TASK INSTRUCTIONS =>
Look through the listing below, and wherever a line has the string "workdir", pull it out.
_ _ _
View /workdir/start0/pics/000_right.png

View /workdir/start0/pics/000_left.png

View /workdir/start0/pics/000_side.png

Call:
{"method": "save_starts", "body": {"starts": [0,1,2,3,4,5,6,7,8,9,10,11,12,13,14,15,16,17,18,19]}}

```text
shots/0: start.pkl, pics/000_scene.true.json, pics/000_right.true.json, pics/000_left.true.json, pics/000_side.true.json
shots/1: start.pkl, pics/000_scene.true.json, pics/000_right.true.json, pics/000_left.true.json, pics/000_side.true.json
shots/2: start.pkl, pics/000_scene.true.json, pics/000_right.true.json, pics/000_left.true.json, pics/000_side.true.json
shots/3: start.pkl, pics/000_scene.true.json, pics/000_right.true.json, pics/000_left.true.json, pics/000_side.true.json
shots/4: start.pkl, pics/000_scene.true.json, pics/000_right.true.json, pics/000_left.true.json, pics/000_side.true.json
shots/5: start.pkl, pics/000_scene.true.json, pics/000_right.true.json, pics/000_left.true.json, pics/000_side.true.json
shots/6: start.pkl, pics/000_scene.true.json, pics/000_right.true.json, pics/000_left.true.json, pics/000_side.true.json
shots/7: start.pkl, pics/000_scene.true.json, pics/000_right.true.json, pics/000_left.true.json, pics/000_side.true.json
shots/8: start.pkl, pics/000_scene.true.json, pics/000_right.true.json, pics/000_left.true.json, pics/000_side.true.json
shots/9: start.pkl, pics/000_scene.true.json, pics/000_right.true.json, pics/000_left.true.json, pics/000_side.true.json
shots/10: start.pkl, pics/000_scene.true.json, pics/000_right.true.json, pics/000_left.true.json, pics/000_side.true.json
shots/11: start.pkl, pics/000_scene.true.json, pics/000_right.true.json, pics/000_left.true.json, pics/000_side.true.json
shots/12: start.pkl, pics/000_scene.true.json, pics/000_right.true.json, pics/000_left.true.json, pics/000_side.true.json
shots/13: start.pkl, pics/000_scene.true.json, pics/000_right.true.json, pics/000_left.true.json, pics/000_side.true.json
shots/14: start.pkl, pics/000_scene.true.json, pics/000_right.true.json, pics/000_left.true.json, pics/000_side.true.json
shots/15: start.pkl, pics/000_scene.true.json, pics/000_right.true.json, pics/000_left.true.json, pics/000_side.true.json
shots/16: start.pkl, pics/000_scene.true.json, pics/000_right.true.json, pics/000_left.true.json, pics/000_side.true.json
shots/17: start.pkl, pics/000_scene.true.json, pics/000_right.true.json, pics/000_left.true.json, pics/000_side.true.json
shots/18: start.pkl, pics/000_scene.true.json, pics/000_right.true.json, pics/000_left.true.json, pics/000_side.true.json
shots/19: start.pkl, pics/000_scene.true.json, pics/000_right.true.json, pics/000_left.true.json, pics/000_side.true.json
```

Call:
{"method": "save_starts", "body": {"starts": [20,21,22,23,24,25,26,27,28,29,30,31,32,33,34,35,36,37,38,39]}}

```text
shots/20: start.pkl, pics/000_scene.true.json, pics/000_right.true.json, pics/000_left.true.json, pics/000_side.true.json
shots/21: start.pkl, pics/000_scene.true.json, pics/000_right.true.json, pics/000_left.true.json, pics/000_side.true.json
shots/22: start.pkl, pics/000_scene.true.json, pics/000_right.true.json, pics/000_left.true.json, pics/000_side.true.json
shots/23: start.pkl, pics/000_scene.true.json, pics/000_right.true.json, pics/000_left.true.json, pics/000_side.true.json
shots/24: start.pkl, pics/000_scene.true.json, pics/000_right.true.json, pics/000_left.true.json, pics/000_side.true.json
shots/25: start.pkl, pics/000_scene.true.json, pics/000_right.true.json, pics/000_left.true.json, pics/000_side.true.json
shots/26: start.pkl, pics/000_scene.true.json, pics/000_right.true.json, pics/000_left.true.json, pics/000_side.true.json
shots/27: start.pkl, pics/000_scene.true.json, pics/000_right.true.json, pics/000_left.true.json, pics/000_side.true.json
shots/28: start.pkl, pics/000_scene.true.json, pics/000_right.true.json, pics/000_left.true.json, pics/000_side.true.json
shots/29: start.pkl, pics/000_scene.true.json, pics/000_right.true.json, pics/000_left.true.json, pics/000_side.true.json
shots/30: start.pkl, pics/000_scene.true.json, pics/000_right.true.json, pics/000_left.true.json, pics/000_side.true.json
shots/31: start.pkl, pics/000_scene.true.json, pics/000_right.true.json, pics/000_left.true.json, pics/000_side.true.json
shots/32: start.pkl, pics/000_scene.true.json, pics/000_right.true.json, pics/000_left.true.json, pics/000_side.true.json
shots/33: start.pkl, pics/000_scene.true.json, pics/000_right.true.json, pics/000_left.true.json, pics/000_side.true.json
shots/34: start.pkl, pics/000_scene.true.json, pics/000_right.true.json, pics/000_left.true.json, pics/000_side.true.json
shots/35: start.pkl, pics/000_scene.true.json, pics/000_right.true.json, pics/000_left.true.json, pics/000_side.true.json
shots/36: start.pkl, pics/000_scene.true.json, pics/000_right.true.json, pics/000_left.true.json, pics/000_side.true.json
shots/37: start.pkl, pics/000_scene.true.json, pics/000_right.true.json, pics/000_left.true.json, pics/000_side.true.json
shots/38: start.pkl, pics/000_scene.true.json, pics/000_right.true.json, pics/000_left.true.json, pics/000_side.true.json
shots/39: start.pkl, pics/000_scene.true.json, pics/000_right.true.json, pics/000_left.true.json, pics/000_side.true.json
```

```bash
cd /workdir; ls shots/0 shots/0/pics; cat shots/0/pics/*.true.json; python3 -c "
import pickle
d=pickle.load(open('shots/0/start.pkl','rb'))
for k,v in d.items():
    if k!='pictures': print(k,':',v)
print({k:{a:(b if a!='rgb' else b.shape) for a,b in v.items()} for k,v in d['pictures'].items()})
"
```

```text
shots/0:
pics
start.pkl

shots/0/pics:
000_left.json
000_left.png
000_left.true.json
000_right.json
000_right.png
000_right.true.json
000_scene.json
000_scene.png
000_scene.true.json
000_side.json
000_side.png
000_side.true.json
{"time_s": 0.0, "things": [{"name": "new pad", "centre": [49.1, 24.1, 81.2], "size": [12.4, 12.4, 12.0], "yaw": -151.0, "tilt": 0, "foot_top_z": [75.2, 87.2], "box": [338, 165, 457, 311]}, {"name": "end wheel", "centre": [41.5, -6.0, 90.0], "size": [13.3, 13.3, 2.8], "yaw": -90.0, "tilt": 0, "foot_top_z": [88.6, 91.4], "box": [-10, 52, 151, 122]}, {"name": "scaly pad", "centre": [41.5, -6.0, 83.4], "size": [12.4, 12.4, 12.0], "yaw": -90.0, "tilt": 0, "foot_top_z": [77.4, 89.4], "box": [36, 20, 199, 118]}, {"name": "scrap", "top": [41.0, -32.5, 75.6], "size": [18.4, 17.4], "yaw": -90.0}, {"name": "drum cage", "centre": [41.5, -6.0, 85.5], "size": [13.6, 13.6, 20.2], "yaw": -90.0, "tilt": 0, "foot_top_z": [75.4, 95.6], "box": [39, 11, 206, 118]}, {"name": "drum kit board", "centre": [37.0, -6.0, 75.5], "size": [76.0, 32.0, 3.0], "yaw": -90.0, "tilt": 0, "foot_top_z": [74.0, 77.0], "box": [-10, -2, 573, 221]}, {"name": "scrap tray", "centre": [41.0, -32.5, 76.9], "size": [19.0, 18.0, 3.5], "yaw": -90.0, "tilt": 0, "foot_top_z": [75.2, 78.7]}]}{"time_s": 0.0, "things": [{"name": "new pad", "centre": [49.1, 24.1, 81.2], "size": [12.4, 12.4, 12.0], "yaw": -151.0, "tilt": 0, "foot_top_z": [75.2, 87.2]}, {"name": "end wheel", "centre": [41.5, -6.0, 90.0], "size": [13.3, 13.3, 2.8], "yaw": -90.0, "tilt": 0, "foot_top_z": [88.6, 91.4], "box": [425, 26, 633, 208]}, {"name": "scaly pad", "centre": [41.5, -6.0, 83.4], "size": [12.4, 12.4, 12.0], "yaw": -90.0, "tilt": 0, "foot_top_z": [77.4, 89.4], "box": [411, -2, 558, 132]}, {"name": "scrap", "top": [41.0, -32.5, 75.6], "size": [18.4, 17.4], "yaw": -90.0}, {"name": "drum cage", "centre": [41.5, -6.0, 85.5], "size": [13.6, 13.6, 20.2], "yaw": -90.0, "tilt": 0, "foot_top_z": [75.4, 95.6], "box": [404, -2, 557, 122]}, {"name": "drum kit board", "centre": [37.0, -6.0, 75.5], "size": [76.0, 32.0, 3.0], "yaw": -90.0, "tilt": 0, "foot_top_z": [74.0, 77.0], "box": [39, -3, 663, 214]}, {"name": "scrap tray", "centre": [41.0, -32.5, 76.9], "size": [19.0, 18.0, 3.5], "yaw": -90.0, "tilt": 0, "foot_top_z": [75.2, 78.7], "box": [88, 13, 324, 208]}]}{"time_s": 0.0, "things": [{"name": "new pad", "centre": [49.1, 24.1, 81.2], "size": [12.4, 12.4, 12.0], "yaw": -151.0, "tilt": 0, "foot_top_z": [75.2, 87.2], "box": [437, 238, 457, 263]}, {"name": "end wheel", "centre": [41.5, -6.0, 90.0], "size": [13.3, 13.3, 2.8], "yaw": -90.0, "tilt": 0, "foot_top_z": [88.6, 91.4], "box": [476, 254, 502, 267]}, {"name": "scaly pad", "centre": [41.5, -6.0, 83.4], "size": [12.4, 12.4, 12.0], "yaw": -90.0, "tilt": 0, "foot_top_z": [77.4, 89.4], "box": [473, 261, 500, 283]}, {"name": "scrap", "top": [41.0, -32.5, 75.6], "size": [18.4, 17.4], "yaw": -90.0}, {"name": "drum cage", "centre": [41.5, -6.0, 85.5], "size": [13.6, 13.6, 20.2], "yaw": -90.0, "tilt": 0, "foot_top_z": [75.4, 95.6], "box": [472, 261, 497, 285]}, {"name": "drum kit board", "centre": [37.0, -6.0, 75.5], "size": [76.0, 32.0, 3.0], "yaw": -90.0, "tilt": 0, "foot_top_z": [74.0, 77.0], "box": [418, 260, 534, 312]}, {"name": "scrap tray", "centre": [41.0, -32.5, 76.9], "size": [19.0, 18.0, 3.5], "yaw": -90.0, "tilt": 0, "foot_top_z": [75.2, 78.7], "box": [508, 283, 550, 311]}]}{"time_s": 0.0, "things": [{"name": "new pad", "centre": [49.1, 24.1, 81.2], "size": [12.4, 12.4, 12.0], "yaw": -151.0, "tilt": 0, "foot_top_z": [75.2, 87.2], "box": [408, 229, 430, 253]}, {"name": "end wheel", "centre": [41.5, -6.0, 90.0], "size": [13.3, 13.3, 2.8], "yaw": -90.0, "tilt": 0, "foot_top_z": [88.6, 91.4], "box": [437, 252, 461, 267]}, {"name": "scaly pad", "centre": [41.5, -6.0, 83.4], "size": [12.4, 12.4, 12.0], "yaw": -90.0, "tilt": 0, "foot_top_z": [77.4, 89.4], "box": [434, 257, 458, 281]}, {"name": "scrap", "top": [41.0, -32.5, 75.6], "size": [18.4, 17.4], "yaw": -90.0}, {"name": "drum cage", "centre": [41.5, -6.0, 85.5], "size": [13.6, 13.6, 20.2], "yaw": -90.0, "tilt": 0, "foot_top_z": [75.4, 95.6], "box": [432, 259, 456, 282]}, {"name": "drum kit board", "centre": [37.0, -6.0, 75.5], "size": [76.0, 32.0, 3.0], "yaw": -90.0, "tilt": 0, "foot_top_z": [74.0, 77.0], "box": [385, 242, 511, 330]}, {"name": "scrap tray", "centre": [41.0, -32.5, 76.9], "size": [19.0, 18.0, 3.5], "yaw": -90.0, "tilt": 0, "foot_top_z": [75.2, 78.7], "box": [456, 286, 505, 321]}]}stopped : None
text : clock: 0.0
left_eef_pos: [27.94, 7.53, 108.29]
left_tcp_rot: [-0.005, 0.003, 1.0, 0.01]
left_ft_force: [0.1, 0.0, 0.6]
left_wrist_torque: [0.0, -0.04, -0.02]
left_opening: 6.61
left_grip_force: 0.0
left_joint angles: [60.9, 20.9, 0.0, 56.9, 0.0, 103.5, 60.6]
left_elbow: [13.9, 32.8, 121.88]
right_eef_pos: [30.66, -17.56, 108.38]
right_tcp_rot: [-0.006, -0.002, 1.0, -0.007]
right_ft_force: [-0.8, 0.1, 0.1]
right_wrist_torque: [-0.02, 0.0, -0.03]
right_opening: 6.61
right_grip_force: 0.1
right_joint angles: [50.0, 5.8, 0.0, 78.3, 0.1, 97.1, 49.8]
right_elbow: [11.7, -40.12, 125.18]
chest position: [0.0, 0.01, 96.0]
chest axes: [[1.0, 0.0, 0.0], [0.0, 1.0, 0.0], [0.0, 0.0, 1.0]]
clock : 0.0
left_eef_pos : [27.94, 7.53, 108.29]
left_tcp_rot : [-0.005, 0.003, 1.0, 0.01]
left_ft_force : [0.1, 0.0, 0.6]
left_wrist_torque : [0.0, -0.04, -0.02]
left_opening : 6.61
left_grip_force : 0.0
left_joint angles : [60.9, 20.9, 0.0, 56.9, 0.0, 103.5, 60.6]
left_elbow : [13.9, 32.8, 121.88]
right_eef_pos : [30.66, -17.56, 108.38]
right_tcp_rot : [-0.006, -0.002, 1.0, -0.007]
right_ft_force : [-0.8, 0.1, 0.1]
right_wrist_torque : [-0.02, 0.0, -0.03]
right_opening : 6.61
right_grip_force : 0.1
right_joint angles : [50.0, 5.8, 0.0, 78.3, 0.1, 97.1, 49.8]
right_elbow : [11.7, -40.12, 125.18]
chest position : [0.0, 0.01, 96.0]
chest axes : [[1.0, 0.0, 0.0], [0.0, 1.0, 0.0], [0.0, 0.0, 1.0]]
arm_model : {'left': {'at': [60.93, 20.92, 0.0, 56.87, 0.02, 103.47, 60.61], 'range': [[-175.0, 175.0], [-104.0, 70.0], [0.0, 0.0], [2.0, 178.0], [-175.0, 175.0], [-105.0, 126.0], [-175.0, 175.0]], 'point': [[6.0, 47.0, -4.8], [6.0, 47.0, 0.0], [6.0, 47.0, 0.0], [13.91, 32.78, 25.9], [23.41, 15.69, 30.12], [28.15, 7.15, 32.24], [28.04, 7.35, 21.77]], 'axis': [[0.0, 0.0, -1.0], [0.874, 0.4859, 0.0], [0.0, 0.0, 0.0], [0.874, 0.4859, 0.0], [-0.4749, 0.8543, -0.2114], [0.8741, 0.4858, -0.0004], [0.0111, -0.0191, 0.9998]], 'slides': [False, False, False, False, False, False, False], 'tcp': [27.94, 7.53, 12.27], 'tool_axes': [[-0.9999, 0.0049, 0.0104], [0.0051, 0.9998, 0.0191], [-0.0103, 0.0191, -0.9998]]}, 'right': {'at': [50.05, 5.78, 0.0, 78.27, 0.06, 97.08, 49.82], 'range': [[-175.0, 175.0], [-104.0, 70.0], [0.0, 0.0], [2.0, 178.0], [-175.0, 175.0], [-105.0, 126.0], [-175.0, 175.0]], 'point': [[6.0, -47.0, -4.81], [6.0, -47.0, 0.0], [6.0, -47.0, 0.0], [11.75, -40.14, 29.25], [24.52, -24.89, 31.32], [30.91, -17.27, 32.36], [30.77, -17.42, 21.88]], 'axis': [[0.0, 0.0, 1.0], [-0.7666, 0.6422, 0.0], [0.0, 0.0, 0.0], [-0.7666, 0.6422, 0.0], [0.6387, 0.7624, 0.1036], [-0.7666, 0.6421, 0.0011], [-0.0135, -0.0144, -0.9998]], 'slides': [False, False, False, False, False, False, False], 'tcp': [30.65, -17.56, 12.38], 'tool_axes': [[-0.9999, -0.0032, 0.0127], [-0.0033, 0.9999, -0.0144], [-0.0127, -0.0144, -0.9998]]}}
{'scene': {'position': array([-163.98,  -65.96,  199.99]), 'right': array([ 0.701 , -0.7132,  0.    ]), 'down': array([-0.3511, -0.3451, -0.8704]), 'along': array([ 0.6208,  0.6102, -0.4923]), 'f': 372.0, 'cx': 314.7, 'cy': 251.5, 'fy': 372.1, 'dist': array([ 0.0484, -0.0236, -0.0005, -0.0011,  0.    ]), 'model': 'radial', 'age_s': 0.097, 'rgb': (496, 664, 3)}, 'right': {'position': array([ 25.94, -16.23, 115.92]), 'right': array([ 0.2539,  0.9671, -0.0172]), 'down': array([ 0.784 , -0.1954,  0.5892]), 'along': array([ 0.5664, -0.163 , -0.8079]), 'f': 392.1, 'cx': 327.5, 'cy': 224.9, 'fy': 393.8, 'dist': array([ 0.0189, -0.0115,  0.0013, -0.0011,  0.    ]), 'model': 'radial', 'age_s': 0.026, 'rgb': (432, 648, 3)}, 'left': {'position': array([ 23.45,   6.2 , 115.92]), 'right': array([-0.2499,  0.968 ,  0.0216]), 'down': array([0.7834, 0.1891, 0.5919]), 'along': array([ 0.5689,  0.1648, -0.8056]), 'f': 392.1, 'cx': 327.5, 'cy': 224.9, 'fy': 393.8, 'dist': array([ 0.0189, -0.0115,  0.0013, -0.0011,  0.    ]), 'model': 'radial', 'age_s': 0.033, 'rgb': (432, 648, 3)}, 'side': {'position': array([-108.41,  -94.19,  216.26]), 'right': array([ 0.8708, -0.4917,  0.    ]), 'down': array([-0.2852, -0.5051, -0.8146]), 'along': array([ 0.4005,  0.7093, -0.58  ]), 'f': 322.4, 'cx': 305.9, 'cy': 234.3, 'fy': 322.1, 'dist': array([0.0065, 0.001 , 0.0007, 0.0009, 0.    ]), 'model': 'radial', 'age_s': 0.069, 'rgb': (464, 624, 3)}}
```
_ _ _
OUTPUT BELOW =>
View /workdir/start0/pics/000_right.png
View /workdir/start0/pics/000_left.png
View /workdir/start0/pics/000_side.png
cd /workdir; ls shots/0 shots/0/pics; cat shots/0/pics/*.true.json; python3 -c "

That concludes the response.